Now, the vast majority of people who are suicidal don’t attack others. And people with any kind of mental health problems aren’t more likely to be violent than others. In fact, they are more likely to be victims of violence than those without mental illness.
But Peterson says that in very rare cases, a tiny minority of people considering suicide go down the path of violence toward others. She has come to think of mass shootings as a form of suicide. “They’re angry, horrible suicides that take a lot of people with them,” she says. “The shooter never intends to live; there’s never a getaway plan. Typically they tend to think of this [as] their kind of last moment.”
Other researchers have documented the same in studies of active shooters.
“About half of the school shooters I’ve studied died by suicide in their attack,” Peter Langman, a clinical psychologist in Allentown, Pa., told NPR earlier this year. “It’s often a mix of severe depression and anguish and desperation driving them to end their own lives.”
Vulnerable individuals who are also angry and already considering violence may read or watch the news of a mass shooting and identify with the shooter and be inspired by them.
“So a mass shooting happens and then vulnerable individuals who are actively suicidal and in crisis and hear about the shooting and see this as kind of a script that they could also follow,” she says.
Access to guns and a venue allows them to follow that script.
“There is this element of wanting notoriety in death that you don’t have in life,” Peterson says. “So when one happens and it makes headlines and the names and pictures are everywhere and the whole world is talking about it, that becomes something that other people see as a possibility for themselves.”

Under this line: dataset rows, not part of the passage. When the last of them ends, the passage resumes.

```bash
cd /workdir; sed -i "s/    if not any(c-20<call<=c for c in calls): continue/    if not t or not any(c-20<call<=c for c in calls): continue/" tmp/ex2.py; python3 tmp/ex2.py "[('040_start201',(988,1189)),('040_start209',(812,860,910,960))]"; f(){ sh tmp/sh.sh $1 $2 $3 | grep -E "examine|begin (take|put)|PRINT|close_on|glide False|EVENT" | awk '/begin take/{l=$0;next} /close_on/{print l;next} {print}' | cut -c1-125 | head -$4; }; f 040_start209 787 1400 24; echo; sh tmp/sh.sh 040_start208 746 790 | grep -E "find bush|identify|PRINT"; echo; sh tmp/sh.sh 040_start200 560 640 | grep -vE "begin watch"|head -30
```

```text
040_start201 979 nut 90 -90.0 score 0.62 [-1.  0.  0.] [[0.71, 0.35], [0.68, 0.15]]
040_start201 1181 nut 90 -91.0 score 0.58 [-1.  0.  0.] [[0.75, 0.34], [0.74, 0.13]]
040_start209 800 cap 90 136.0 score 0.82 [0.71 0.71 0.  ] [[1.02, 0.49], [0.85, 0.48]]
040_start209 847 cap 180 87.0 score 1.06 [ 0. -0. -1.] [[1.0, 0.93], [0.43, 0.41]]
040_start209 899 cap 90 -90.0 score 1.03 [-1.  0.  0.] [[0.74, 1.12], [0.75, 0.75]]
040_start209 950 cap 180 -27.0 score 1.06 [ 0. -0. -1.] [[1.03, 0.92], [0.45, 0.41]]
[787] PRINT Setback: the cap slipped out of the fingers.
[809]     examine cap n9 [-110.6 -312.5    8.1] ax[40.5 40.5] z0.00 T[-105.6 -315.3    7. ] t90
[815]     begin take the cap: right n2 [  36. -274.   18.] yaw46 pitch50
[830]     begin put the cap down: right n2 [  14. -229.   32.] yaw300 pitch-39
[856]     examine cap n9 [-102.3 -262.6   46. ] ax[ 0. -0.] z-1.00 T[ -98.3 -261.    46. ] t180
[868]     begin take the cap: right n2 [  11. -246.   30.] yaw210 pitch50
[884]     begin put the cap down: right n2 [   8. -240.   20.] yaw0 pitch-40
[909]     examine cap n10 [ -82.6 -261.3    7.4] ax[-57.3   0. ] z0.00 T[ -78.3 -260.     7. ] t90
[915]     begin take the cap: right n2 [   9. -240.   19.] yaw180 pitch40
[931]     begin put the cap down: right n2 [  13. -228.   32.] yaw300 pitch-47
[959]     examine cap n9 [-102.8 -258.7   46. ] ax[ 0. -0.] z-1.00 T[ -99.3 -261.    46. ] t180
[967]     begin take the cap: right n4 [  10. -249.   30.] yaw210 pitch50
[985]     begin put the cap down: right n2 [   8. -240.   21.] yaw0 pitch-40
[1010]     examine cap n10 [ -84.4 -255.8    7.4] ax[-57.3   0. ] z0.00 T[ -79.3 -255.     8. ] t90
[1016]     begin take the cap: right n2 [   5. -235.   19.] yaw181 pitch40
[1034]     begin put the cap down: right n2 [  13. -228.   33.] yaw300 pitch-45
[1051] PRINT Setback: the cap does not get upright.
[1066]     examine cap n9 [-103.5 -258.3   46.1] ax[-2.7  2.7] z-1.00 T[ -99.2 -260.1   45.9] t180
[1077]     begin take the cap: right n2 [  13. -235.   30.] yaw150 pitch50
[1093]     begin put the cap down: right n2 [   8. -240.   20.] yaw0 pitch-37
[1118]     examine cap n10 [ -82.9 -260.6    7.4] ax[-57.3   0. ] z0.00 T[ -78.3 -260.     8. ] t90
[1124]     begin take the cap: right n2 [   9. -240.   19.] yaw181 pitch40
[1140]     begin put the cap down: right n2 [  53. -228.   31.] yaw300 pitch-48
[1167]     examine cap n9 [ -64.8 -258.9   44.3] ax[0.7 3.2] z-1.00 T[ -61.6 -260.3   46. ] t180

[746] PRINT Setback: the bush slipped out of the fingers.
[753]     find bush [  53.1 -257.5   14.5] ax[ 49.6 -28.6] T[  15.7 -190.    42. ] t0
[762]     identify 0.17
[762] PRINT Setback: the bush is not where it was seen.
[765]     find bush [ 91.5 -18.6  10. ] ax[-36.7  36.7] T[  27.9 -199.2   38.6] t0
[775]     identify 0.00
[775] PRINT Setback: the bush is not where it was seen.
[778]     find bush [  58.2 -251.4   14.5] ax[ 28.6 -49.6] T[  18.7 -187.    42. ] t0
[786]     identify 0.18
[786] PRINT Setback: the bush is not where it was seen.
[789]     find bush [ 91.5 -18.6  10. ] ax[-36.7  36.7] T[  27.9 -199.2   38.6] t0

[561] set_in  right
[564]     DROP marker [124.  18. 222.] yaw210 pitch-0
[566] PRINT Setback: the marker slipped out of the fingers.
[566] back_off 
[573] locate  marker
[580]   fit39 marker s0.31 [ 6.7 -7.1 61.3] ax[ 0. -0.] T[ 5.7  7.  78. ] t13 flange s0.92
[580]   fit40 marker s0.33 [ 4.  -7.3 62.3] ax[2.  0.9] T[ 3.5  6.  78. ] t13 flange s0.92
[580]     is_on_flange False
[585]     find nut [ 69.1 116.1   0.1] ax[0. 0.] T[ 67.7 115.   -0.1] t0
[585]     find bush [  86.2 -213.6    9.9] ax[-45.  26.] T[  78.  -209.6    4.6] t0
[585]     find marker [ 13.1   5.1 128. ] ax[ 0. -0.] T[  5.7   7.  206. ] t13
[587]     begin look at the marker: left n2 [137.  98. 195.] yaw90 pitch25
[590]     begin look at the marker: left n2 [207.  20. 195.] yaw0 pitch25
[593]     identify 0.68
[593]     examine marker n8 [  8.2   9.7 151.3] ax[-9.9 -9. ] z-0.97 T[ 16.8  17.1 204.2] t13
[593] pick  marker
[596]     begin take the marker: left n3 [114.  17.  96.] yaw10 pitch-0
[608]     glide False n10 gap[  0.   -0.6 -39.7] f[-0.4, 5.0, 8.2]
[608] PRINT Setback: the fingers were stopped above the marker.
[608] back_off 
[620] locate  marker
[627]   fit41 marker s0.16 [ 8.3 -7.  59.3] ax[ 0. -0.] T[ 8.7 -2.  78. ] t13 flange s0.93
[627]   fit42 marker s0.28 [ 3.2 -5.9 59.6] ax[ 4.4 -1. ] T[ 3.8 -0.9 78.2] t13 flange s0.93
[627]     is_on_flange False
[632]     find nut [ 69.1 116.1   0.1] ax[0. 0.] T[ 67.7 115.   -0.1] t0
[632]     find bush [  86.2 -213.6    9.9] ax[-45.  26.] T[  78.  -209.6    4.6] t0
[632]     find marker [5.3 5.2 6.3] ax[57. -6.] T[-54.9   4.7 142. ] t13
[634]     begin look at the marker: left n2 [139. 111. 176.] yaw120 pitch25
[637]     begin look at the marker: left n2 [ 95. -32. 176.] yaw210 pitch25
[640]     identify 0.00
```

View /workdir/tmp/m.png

Now it’s hard to know yet whether the shooter in Dayton, Ohio, was consciously influenced by the shooter in El Paso, the one in Gilroy, Calif., or another shooting.
But Sherry Towers notes that there’s clear evidence that the shooter in El Paso, Texas, was inspired by the shooting at a mosque in New Zealand back in March.
“It’s in his manifesto that he published online,” says Towers. “He mentions that he wanted to emulate the Christchurch, New Zealand, shooting.”
Peterson and other researchers who study mass shootings think the media should avoid showing the shooters’ images and dwelling on their life histories and motives. “The fact that we give them that notoriety is problematic,” says Peterson.